Юрка был в недоумении. Он видел, что его хотят спровадить, и не понимал пока, за что.
— Все, Юра. Дождь собирается, какая уж здесь картошка. И дома тебя ждут, кушать они хотят. Пойдем, провожу.
За хутором раздался первый взрыв.
— Вы бы с Колькой разрешили попрощаться, — мрачно сказал Юрка.
Но тетя Евдокия повела его, вполне покорного, по улице в противоположную от взрывов сторону. Мешок несла она.
— Юра, — сказала она, — не надо вам видеться. Пока он там рвет, у меня душа переворачивается. Нет, видеться вам нельзя. Он любит похвалиться. Увидит тебя, начнет баловаться. Ванятка Корма у них строгий, чтоб ребята не баловались, запретил подходить к разминерам. Это не шуточки, какая в минах сила…
Она вывела его за село, объяснила дорогу и где дом ее сестры, у которой Юрка переночует. Когда она передала Юрке мешок, он поставил его на землю, вытащил посуду.

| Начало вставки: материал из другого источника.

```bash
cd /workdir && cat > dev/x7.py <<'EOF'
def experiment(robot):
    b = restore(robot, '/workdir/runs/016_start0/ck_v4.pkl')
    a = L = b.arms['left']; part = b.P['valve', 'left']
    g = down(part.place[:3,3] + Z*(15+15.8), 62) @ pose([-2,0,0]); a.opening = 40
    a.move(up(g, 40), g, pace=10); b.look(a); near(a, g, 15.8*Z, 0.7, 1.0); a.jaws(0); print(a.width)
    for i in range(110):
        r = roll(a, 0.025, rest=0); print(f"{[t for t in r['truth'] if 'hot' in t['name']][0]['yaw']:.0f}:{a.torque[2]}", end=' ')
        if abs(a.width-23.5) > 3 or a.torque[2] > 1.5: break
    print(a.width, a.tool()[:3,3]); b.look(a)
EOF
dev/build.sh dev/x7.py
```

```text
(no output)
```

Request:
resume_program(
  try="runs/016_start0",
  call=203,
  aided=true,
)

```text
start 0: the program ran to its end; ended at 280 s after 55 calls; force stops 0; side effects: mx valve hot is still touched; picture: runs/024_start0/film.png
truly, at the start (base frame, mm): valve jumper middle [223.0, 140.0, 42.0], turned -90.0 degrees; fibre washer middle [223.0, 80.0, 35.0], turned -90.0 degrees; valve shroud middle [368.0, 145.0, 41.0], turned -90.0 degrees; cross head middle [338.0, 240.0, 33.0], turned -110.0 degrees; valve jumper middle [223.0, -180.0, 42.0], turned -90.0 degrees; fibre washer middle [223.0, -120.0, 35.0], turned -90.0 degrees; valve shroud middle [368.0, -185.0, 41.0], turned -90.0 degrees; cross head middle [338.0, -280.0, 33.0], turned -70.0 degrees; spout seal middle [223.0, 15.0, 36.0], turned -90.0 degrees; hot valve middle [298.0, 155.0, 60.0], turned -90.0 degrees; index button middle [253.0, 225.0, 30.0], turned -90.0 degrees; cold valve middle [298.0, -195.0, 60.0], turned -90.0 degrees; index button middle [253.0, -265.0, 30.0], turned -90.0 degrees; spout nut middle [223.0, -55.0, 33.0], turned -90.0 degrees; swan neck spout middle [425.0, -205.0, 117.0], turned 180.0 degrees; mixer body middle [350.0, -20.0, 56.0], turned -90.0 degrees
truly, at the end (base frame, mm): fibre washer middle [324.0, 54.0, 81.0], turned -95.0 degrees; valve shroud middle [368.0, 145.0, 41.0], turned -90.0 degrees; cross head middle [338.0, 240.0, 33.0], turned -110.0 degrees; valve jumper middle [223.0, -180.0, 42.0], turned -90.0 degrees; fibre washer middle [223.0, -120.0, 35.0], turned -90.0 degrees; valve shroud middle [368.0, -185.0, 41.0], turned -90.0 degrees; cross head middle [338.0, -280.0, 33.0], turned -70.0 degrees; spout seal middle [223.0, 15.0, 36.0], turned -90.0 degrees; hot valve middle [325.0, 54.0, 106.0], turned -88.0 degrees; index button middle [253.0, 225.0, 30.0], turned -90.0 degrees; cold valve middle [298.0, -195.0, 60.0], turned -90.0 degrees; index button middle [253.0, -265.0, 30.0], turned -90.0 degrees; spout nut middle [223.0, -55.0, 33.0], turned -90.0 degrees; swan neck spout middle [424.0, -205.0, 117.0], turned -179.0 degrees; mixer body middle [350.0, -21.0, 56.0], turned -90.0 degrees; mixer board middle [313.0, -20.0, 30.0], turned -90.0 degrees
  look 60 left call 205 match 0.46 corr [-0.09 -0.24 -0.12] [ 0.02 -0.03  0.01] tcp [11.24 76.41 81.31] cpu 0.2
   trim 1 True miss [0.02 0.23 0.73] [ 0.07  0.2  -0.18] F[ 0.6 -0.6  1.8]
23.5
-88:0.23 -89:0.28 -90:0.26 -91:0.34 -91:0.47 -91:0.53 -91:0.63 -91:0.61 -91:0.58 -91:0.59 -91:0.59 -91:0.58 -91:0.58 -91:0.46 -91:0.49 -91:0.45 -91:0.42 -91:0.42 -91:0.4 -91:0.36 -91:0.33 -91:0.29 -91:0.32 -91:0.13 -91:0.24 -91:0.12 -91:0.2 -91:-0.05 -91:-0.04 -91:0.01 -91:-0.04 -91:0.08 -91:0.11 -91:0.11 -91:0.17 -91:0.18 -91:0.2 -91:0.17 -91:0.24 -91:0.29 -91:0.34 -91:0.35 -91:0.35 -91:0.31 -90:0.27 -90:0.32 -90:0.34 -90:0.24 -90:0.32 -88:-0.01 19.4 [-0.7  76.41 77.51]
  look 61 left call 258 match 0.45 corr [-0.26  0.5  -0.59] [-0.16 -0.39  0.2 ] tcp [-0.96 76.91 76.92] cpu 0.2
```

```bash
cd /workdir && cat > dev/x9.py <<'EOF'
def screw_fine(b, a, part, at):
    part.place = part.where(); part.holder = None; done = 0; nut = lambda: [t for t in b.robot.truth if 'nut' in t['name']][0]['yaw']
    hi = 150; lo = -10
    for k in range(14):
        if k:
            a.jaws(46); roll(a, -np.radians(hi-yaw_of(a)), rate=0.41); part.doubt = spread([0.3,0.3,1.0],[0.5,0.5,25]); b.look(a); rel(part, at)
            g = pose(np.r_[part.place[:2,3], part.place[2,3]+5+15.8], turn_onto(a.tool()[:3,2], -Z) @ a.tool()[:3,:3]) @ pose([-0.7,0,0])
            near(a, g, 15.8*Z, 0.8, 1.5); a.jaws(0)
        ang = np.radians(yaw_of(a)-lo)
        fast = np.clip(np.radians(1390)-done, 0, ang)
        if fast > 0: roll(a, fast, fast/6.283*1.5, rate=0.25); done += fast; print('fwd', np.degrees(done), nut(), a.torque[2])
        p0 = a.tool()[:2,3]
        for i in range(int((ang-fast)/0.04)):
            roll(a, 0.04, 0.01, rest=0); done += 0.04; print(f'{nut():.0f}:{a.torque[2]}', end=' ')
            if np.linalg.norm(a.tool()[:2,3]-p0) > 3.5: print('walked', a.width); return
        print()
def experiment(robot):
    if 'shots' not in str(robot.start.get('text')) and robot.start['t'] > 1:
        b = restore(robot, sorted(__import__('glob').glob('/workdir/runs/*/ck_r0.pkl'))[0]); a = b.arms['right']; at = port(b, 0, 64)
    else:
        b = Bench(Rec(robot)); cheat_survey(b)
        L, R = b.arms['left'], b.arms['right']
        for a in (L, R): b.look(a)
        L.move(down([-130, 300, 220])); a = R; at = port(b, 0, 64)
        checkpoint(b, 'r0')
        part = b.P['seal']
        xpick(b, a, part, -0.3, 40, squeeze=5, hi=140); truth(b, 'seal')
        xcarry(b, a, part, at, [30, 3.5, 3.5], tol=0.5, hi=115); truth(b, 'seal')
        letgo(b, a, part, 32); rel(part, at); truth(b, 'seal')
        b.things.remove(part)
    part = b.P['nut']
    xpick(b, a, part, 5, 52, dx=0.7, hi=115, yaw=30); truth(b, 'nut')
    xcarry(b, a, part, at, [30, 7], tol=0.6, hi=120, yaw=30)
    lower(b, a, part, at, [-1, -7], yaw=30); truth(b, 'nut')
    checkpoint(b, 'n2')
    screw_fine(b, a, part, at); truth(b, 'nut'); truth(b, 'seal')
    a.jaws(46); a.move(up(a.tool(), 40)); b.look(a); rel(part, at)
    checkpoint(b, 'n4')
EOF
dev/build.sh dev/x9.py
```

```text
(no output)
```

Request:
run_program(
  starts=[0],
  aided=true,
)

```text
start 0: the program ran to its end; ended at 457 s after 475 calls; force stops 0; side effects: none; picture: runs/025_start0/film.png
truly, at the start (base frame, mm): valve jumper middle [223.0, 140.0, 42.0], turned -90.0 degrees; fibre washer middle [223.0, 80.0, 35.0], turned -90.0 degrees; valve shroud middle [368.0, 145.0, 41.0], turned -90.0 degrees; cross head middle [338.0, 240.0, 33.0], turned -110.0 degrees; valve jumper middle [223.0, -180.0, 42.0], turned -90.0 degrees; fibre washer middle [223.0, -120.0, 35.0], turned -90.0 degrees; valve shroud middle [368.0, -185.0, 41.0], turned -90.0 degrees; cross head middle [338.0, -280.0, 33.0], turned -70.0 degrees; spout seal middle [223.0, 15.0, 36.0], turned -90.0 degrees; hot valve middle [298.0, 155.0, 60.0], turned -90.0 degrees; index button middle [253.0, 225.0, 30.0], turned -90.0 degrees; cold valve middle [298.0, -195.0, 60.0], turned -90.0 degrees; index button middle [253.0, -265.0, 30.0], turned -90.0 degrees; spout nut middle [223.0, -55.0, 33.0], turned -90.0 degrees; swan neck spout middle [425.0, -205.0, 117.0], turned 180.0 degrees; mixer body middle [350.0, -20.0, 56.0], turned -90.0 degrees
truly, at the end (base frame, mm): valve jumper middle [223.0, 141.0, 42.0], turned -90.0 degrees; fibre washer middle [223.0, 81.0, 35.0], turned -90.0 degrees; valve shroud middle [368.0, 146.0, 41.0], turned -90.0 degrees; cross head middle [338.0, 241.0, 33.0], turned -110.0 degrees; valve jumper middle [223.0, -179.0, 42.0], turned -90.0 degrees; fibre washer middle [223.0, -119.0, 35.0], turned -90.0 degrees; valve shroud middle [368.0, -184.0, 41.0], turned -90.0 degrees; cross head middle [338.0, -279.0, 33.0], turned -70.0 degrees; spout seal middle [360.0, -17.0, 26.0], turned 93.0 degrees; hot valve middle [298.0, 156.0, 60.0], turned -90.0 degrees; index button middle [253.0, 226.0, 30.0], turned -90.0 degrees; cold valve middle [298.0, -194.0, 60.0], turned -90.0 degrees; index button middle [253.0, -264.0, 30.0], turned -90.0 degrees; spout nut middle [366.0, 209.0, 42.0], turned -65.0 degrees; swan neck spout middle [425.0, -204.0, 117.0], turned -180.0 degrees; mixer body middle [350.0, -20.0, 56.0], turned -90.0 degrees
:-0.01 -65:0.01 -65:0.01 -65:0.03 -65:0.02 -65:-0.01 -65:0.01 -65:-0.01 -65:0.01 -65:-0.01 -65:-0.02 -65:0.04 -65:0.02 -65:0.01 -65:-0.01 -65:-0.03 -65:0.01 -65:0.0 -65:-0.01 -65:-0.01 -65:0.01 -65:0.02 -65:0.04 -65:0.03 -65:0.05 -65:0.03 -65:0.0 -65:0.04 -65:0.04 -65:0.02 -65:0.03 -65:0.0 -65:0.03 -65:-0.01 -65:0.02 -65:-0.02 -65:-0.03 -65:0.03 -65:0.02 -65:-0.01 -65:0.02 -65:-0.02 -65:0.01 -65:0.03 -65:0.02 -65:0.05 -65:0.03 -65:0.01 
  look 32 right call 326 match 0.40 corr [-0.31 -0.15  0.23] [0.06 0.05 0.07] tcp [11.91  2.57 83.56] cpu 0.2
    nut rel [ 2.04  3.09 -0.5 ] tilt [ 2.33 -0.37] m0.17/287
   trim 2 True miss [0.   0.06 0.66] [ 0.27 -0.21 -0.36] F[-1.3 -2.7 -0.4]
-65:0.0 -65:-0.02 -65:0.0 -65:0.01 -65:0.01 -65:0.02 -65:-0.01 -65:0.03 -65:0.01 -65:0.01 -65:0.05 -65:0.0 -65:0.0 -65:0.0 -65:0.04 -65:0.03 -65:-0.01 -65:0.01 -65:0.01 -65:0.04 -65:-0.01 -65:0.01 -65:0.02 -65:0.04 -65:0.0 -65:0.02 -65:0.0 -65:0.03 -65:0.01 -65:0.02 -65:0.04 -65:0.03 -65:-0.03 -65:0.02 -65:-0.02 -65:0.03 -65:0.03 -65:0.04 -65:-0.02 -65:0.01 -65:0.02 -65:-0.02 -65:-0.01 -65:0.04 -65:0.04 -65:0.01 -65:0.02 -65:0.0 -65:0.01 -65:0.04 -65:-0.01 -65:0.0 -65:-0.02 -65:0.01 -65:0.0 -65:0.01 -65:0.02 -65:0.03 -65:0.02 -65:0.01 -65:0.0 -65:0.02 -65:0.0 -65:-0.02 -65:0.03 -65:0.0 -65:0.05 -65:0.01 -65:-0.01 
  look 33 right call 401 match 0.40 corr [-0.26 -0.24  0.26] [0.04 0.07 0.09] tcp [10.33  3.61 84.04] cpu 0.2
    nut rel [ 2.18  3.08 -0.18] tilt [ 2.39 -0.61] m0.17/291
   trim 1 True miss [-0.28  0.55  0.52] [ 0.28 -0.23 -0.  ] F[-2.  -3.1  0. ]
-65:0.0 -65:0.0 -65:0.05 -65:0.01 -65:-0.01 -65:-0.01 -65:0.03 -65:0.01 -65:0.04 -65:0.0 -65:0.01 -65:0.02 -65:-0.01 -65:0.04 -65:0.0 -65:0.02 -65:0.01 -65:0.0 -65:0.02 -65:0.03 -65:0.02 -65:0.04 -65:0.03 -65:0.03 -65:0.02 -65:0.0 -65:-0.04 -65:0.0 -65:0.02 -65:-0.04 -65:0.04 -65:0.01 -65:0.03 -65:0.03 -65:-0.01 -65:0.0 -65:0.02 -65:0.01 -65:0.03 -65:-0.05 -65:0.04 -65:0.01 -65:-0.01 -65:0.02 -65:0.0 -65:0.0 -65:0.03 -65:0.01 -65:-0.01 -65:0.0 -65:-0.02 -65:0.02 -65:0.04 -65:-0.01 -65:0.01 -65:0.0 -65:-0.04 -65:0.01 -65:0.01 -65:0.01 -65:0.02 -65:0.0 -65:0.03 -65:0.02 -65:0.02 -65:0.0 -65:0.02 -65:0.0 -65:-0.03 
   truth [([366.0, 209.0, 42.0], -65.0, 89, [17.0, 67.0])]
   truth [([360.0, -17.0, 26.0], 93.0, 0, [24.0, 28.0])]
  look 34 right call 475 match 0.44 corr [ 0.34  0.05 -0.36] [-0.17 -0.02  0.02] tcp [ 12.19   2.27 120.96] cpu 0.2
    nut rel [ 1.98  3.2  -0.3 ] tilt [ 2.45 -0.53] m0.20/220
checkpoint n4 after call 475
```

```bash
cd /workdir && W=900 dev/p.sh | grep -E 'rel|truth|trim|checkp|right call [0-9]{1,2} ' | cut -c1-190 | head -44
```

— Мне тяжело. Все равно выкину. Возьмите.
И здесь тетя Евдокия схватила его голову, прижала к своему животу.
— Бедное дитя! Как же я возьму, когда она тебе такой ценой досталась. Неси домой, и храни, и детям показывай, чтобы с ними подобного не случилось. И, слышь, держись подальше от таких, как тот Федя.
Юрка наконец понял. Она все слышала! Сначала, когда Колька перетащил его к себе в кровать, она из соседней комнаты требовала: «Да спите же!» Потом захрапела, и они о ней забыли. А храп ведь прекратился. И она все слышала. И решила как можно быстрее спровадить гостя. Потому что Колька по сравнению с Юркой ребенок. В десять раз более Кольки увидевший и испытавший, Юрка, значит, был в десять раз более испорченным… И это правда. Колька смотрит широко раскрытыми глазами. Юрка — щурясь; Колька, когда смешно, хохочет, Юрка — лишь улыбается, да и то одной щекой; Колька говорит скороговоркой, проглатывая окончания слов, Юрка — слова цедит, особенно нажимая на окончания.
Улыбаясь одной щекой, Юрка поставил посуду на землю, вскинул на плечи мешок и пошел. И почти сразу начался дождь.
* * *
Два дня под дождем Юрка шел к железнодорожной станции. Он, видимо, ошибся дорогой. Ночевал на опушке леса в стогу из кукурузных стволов. Однажды его подвезли на телеге. В другой раз пеший дядька поднес мешок, который делался от воды тяжелее и тяжелее и очень растер Юрке шею и плечи.
На станцию Юрка попал совсем больным. Ему конец! То, что он добрался до станции, ничего не значит. Надо еще и доехать. И ему не выдержать два дня на крыше под холодным дождем и ветром.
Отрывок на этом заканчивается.